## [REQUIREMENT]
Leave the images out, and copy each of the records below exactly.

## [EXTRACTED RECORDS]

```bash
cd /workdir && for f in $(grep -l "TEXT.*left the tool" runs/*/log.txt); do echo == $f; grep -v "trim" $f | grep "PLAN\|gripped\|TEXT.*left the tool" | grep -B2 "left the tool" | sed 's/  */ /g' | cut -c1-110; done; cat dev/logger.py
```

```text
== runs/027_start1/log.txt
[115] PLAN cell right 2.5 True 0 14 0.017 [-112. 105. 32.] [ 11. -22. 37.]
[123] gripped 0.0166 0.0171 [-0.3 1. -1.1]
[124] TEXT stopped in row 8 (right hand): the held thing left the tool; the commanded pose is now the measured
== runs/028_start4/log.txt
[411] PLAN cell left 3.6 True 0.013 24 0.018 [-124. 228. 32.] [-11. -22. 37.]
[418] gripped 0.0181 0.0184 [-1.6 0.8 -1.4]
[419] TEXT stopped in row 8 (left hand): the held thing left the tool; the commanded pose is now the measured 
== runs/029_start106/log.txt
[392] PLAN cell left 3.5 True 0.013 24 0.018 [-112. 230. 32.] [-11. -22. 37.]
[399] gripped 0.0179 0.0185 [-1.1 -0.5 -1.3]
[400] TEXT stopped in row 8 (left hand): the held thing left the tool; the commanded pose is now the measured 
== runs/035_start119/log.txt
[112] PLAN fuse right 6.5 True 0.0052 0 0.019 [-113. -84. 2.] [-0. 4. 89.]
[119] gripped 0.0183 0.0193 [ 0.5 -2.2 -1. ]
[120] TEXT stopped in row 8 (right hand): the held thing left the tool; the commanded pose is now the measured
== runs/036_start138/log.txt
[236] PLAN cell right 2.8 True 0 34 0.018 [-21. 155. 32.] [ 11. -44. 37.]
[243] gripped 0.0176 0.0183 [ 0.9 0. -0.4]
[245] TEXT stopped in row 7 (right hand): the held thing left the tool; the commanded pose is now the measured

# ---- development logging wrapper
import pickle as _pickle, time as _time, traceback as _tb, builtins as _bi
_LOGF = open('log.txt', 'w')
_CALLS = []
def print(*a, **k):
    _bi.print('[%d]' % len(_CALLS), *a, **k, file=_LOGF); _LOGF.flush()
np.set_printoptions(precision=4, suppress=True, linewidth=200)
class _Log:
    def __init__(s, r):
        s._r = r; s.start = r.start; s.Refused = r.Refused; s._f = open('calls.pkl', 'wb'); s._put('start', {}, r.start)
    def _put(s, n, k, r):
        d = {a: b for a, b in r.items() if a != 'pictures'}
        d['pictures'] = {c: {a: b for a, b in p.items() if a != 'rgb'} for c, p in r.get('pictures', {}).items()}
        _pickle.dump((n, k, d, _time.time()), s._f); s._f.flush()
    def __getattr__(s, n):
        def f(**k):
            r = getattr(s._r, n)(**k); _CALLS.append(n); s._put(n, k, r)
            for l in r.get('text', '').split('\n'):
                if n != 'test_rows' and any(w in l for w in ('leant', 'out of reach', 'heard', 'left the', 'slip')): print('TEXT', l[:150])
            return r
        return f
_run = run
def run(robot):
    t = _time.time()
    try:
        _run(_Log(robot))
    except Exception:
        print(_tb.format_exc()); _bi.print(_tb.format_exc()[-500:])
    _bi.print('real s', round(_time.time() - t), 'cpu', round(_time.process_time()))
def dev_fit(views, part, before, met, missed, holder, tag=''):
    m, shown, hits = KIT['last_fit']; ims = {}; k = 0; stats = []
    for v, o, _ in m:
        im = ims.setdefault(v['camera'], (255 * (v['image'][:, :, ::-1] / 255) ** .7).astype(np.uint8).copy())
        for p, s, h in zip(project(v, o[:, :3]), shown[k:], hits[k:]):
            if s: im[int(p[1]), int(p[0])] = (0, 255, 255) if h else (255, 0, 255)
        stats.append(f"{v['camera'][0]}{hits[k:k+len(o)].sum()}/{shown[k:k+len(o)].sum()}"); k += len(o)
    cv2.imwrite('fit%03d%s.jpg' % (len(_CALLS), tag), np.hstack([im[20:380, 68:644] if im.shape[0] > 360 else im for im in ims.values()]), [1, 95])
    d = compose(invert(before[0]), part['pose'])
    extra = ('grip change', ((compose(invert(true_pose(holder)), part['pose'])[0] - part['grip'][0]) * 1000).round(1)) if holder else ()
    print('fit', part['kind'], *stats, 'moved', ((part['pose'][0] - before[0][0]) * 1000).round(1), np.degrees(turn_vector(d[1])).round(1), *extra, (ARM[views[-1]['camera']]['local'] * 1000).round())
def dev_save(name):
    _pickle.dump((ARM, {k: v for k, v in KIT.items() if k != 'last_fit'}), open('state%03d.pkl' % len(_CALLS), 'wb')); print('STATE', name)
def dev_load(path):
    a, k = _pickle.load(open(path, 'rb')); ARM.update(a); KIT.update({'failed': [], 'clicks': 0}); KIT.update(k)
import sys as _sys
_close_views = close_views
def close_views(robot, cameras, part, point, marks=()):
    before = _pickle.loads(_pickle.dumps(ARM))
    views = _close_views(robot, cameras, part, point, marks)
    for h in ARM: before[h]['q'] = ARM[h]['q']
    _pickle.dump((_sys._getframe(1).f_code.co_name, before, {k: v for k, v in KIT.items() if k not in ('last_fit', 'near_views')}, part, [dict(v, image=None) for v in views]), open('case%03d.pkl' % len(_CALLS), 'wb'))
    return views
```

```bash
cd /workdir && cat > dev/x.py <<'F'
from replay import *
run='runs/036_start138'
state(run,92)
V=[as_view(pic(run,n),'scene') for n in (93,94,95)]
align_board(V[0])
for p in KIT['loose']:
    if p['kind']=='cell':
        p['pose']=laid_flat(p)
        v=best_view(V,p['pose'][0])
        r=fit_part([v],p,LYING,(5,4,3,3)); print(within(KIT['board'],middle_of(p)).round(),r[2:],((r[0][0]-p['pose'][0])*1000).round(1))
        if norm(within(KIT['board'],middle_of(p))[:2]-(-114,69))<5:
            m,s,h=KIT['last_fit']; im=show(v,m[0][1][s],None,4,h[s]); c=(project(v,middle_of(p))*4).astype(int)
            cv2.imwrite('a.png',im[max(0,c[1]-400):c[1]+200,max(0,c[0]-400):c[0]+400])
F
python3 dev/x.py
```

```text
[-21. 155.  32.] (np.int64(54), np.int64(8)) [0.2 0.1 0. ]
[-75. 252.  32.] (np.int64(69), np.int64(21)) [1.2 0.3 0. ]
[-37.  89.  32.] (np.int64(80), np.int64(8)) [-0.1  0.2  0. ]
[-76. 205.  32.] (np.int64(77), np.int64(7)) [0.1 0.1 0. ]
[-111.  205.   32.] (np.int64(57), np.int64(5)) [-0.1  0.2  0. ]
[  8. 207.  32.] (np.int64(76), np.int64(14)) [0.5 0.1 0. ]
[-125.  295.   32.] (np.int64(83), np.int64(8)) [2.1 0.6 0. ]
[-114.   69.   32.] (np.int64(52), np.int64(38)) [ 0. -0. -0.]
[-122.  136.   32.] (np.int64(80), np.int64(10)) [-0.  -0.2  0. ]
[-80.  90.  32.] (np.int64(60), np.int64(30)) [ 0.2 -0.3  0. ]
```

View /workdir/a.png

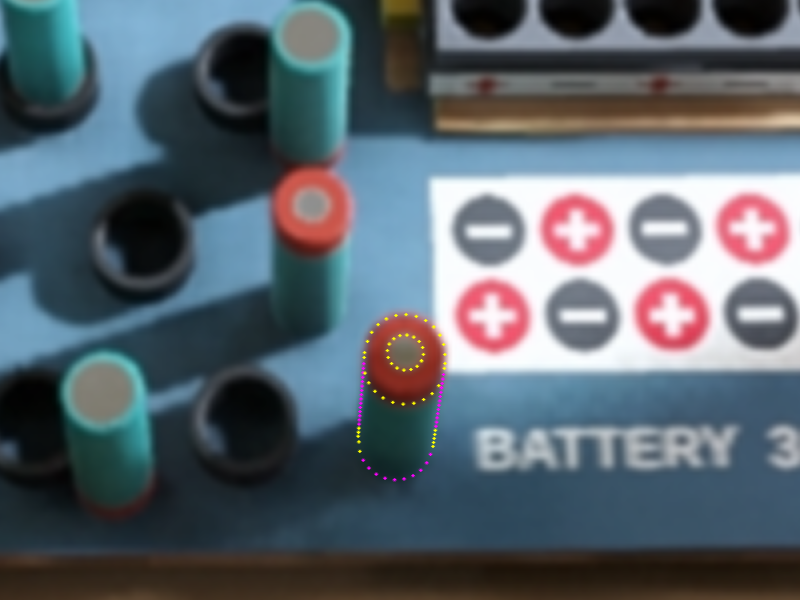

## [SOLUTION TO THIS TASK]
```bash
cd /workdir && for f in $(grep -l "TEXT.*left the tool" runs/*/log.txt); do echo == $f; grep -v "trim" $f | grep "PLAN\|gripped\|TEXT.*left the tool" | grep -B2 "left the tool" | sed 's/  */ /g' | cut -c1-110; done; cat dev/logger.py
```

```text
== runs/027_start1/log.txt
[115] PLAN cell right 2.5 True 0 14 0.017 [-112. 105. 32.] [ 11. -22. 37.]
[123] gripped 0.0166 0.0171 [-0.3 1. -1.1]
[124] TEXT stopped in row 8 (right hand): the held thing left the tool; the commanded pose is now the measured
== runs/028_start4/log.txt
[411] PLAN cell left 3.6 True 0.013 24 0.018 [-124. 228. 32.] [-11. -22. 37.]
[418] gripped 0.0181 0.0184 [-1.6 0.8 -1.4]
[419] TEXT stopped in row 8 (left hand): the held thing left the tool; the commanded pose is now the measured 
== runs/029_start106/log.txt
[392] PLAN cell left 3.5 True 0.013 24 0.018 [-112. 230. 32.] [-11. -22. 37.]
[399] gripped 0.0179 0.0185 [-1.1 -0.5 -1.3]
[400] TEXT stopped in row 8 (left hand): the held thing left the tool; the commanded pose is now the measured 
== runs/035_start119/log.txt
[112] PLAN fuse right 6.5 True 0.0052 0 0.019 [-113. -84. 2.] [-0. 4. 89.]
[119] gripped 0.0183 0.0193 [ 0.5 -2.2 -1. ]
[120] TEXT stopped in row 8 (right hand): the held thing left the tool; the commanded pose is now the measured
== runs/036_start138/log.txt
[236] PLAN cell right 2.8 True 0 34 0.018 [-21. 155. 32.] [ 11. -44. 37.]
[243] gripped 0.0176 0.0183 [ 0.9 0. -0.4]
[245] TEXT stopped in row 7 (right hand): the held thing left the tool; the commanded pose is now the measured

# ---- development logging wrapper
import pickle as _pickle, time as _time, traceback as _tb, builtins as _bi
_LOGF = open('log.txt', 'w')
_CALLS = []
def print(*a, **k):
    _bi.print('[%d]' % len(_CALLS), *a, **k, file=_LOGF); _LOGF.flush()
np.set_printoptions(precision=4, suppress=True, linewidth=200)
class _Log:
    def __init__(s, r):
        s._r = r; s.start = r.start; s.Refused = r.Refused; s._f = open('calls.pkl', 'wb'); s._put('start', {}, r.start)
    def _put(s, n, k, r):
        d = {a: b for a, b in r.items() if a != 'pictures'}
        d['pictures'] = {c: {a: b for a, b in p.items() if a != 'rgb'} for c, p in r.get('pictures', {}).items()}
        _pickle.dump((n, k, d, _time.time()), s._f); s._f.flush()
    def __getattr__(s, n):
        def f(**k):
            r = getattr(s._r, n)(**k); _CALLS.append(n); s._put(n, k, r)
            for l in r.get('text', '').split('\n'):
                if n != 'test_rows' and any(w in l for w in ('leant', 'out of reach', 'heard', 'left the', 'slip')): print('TEXT', l[:150])
            return r
        return f
_run = run
def run(robot):
    t = _time.time()
    try:
        _run(_Log(robot))
    except Exception:
        print(_tb.format_exc()); _bi.print(_tb.format_exc()[-500:])
    _bi.print('real s', round(_time.time() - t), 'cpu', round(_time.process_time()))
def dev_fit(views, part, before, met, missed, holder, tag=''):
    m, shown, hits = KIT['last_fit']; ims = {}; k = 0; stats = []
    for v, o, _ in m:
        im = ims.setdefault(v['camera'], (255 * (v['image'][:, :, ::-1] / 255) ** .7).astype(np.uint8).copy())
        for p, s, h in zip(project(v, o[:, :3]), shown[k:], hits[k:]):
            if s: im[int(p[1]), int(p[0])] = (0, 255, 255) if h else (255, 0, 255)
        stats.append(f"{v['camera'][0]}{hits[k:k+len(o)].sum()}/{shown[k:k+len(o)].sum()}"); k += len(o)
    cv2.imwrite('fit%03d%s.jpg' % (len(_CALLS), tag), np.hstack([im[20:380, 68:644] if im.shape[0] > 360 else im for im in ims.values()]), [1, 95])
    d = compose(invert(before[0]), part['pose'])
    extra = ('grip change', ((compose(invert(true_pose(holder)), part['pose'])[0] - part['grip'][0]) * 1000).round(1)) if holder else ()
    print('fit', part['kind'], *stats, 'moved', ((part['pose'][0] - before[0][0]) * 1000).round(1), np.degrees(turn_vector(d[1])).round(1), *extra, (ARM[views[-1]['camera']]['local'] * 1000).round())
def dev_save(name):
    _pickle.dump((ARM, {k: v for k, v in KIT.items() if k != 'last_fit'}), open('state%03d.pkl' % len(_CALLS), 'wb')); print('STATE', name)
def dev_load(path):
    a, k = _pickle.load(open(path, 'rb')); ARM.update(a); KIT.update({'failed': [], 'clicks': 0}); KIT.update(k)
import sys as _sys
_close_views = close_views
def close_views(robot, cameras, part, point, marks=()):
    before = _pickle.loads(_pickle.dumps(ARM))
    views = _close_views(robot, cameras, part, point, marks)
    for h in ARM: before[h]['q'] = ARM[h]['q']
    _pickle.dump((_sys._getframe(1).f_code.co_name, before, {k: v for k, v in KIT.items() if k not in ('last_fit', 'near_views')}, part, [dict(v, image=None) for v in views]), open('case%03d.pkl' % len(_CALLS), 'wb'))
    return views
```

```bash
cd /workdir && cat > dev/x.py <<'F'
from replay import *
run='runs/036_start138'
state(run,92)
V=[as_view(pic(run,n),'scene') for n in (93,94,95)]
align_board(V[0])
for p in KIT['loose']:
    if p['kind']=='cell':
        p['pose']=laid_flat(p)
        v=best_view(V,p['pose'][0])
        r=fit_part([v],p,LYING,(5,4,3,3)); print(within(KIT['board'],middle_of(p)).round(),r[2:],((r[0][0]-p['pose'][0])*1000).round(1))
        if norm(within(KIT['board'],middle_of(p))[:2]-(-114,69))<5:
            m,s,h=KIT['last_fit']; im=show(v,m[0][1][s],None,4,h[s]); c=(project(v,middle_of(p))*4).astype(int)
            cv2.imwrite('a.png',im[max(0,c[1]-400):c[1]+200,max(0,c[0]-400):c[0]+400])
F
python3 dev/x.py
```

```text
[-21. 155.  32.] (np.int64(54), np.int64(8)) [0.2 0.1 0. ]
[-75. 252.  32.] (np.int64(69), np.int64(21)) [1.2 0.3 0. ]
[-37.  89.  32.] (np.int64(80), np.int64(8)) [-0.1  0.2  0. ]
[-76. 205.  32.] (np.int64(77), np.int64(7)) [0.1 0.1 0. ]
[-111.  205.   32.] (np.int64(57), np.int64(5)) [-0.1  0.2  0. ]
[  8. 207.  32.] (np.int64(76), np.int64(14)) [0.5 0.1 0. ]
[-125.  295.   32.] (np.int64(83), np.int64(8)) [2.1 0.6 0. ]
[-114.   69.   32.] (np.int64(52), np.int64(38)) [ 0. -0. -0.]
[-122.  136.   32.] (np.int64(80), np.int64(10)) [-0.  -0.2  0. ]
[-80.  90.  32.] (np.int64(60), np.int64(30)) [ 0.2 -0.3  0. ]
```

View /workdir/a.png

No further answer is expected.